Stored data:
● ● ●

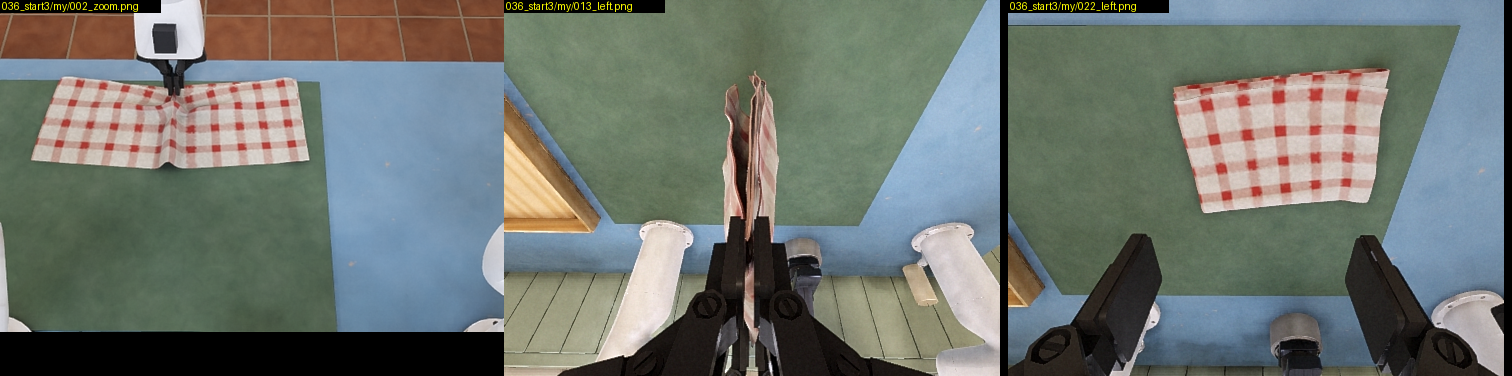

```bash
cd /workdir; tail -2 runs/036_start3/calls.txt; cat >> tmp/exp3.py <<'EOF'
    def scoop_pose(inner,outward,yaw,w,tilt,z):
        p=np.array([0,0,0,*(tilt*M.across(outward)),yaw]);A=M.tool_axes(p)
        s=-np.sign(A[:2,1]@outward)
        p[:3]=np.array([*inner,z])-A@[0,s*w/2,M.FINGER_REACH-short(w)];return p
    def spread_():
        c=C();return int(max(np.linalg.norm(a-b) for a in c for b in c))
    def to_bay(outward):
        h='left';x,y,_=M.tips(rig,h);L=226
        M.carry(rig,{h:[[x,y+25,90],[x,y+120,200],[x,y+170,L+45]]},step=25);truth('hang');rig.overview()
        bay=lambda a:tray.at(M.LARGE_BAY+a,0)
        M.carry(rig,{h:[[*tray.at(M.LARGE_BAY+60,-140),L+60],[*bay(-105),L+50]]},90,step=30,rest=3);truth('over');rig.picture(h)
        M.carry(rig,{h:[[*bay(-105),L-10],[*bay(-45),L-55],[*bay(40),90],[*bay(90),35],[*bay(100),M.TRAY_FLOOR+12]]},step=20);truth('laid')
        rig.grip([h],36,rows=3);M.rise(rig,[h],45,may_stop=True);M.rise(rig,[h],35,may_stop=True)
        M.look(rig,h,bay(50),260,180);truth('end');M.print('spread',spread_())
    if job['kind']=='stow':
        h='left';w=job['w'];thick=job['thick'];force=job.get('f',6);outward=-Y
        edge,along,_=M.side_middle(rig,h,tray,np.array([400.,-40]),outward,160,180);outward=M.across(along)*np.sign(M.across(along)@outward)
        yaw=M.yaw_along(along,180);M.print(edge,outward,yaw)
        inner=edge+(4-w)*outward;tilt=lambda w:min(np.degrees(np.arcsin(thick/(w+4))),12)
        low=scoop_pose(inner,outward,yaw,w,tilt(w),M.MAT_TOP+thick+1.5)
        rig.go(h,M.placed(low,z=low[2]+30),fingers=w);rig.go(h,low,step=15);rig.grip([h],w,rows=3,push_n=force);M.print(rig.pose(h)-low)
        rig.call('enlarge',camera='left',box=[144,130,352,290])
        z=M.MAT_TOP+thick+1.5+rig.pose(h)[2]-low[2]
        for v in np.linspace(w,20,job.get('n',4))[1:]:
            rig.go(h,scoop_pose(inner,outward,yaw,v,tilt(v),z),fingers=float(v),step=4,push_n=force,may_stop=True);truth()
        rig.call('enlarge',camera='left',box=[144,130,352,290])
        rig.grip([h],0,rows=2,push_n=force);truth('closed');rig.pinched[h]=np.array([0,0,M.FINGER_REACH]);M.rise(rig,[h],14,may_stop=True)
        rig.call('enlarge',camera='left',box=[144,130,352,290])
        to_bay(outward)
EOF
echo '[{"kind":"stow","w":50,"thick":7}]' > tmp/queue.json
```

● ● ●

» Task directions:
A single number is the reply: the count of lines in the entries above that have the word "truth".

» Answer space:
6